It started at 5:30 pm in the house, and it ended about six hours later. On the radio, WQXR started at 8:00 pm in the East Coast and the broadcast ended around 12:30 am. I am not sure what was on tape and what, if anything, was heard live, but I do know that it was a very special event at the Metropolitan Opera.
Not everybody that was due to appear did, but at this kind of event that's to be expected. It would have been fun to have had Luciano Pavarotti serenade the General Director, but he didn't even show up, unlike Mirella Freni, to bid adieu to his former boss.
Plácido Domingo was there conducting and singing. His conducting was secure and pleasant, his singing was not. It was the first time that I have ever heard Domingo give a mediocre performance at a gala like this. Time waits for no man, and Domingo seems to have held its march well. It might have caught with him that evening. His zarzuela aria "No Puede Ser" sounded tight, and the staple "Granada" even tighter. He didn't even attempt to hit the climactic high B flat. However, I still think that Domingo is the operatic man of steel. I can totally see him rebounding and singing a great performance of something (operatic, I hope) in the near future.
Over the radio, the singer that came off sounding the best was baritone Dmitri Hvorostovsky in Posa's aria from the last act of Verdi's Don Carlo. And while we are at it, the second best singer of the evening was bass René Pape, who sang an amazing rendition of "Ella Giammai M'amo" from the same opera. I can't wait for Pape to sing the role of King Philip after hearing this aria, and I can't wait to hear Dmitri in the role of Posa again. Their fresh young voices made veterans like Domingo, James Morris, and Samuel Ramey sound really old.

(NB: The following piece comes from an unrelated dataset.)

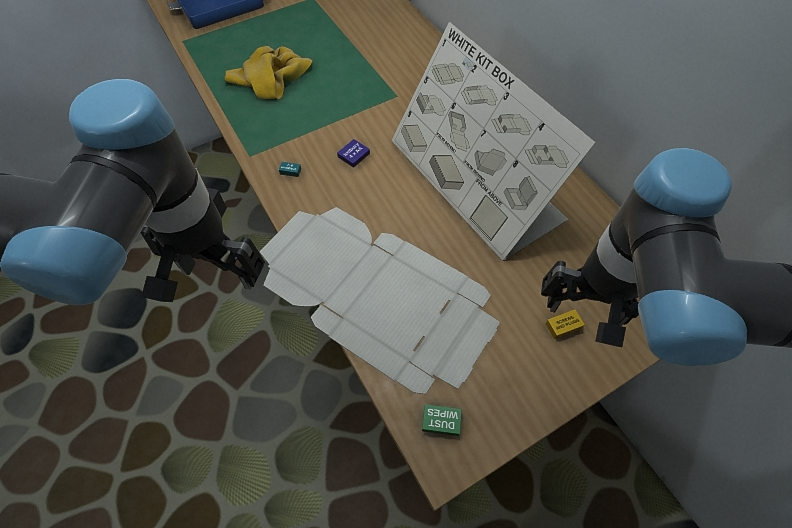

By the way, where was Bryn Terfel? I would have loved to have heard some Wagner or Mozart from him.
I hope that there are plans to issue highlights from the evening in DVD. The show will be broadcast on PBS June 1st, so I am sure that the DVD can't be far behind.
When Sir Rudolf Bing retired from the MET in 1972, DG issued an LP of the event featuring the greatest stars of that era. In some ways, the Volpe Gala tried to mimic that incredible event, even to the extend of having a funny song composed just for the occasion (and sung by Deborah Voigt) in the same vein as when Regina Resnik serenaded Sir Rudolf with new words to "Chacon a Son Gout," from Die Fledermaus. Needless to say, the new song just could not compare to the re-worded Strauss composition.
It was a memorable event, but not a perfect one, not by a long shot. Still, I would like to see the video, and I will most likely purchase the DVD of the event when it is issued.
1 comment:
Oh, he's sang a memorable opera performance subsequently!